Oltre le barriere… si va sul Mortirolo

Su una delle montagne consacrate al ciclismo, l’asperità più cara a Marco Pantani, si sono cimentati ieri sette atleti diversamente abili, saliti ieri da Mazzo di Valtellina, chi in bici, chi in tandem, chi con un particolare mezzo a tre ruote. Successo pieno, dal punto di vista sportivo e sociale, per la domenica intitolata “Oltre le barriere… Mortirolo” che ha consentito di pareggiare il conto: i protagonisti hanno voluto dimostrare che una persona diversamente abile è in grado di portare a termine le stesse imprese sportive di un normodotato.

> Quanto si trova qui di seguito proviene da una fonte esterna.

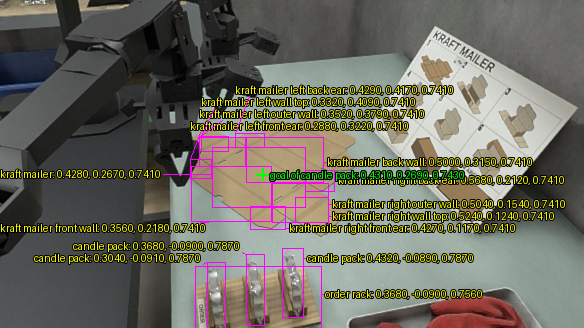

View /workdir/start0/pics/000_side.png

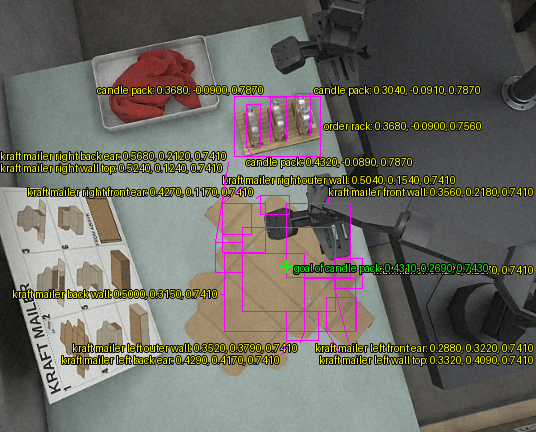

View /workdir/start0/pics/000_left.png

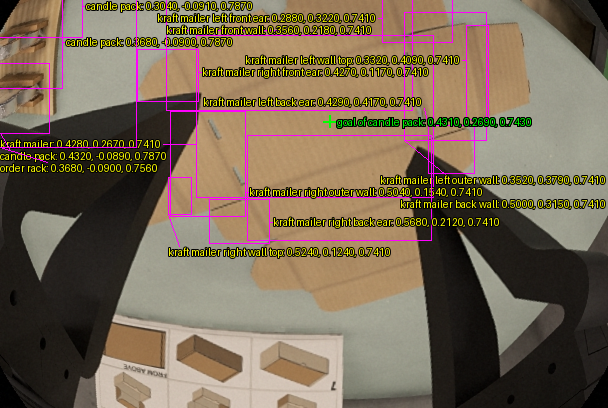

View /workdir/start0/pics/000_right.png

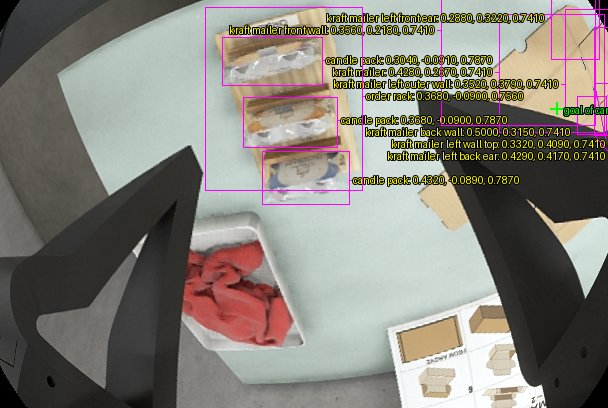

E’ stata un’esperienza intensa, a tratti quasi impossibile, per atleti con disabilità motorie di vario tipo, dalle più gravi alle più lievi. Le rampe del Mortirolo hanno messo a durissima prova la loro resistenza. I migliori sono riusciti a salire in vetta in 1h:20’ mentre Fabio Nari, toscano su triciclo con gravi problemi a gamba e braccio sinistro, è giunto al Passo della Foppa in quasi 4 ore.  Per lui sudore, sofferenza pura ed ostinazione, ma in cima ha trovato i suoi compagni d’avventura e molti spettatori ad applaudirlo.

Si sono messi in gioco sul Mortirolo, oltre a Nari, campione italiano e vincitore in coppa Europa a Praga, cat T1 (triciclo),  Fabio Triboli, da Lecco, campione paralimpico, medaglia d’oro a Pechino 2008 nella gara in linea categoria C5, Luciano Caironi, campione Italiano 2011 mtb paralimpici categoria C2, Zaral Virgolin, friulano, plurimedagliato ai campionati Nazionali ed Europei cat C3, Romeo Gazzetta, veneziano, plurimedagliato in prove di Coppa Europa cat C5, Orlando Rusalen, da Pordenone, campione Italiano cat B1 (in tandem, non vedente).

 “Stiamo portando avanti il nostro progetto in tutto il mondo – ha spiegato il team manager, Daniele Zammicheli di Parma – dopo aver scalato vette importanti non potevamo mancare l’appuntamento con la montagna di Marco Pantani. Questi atleti si sono superati, hanno saputo sorprendere anche me che li accompagno da anni”.

L’operazione è stata possibile per l’interessamento del Consorzio Turistico di Tirano e della famiglia Illarietti che ha ospitato atleti e accompagnatori.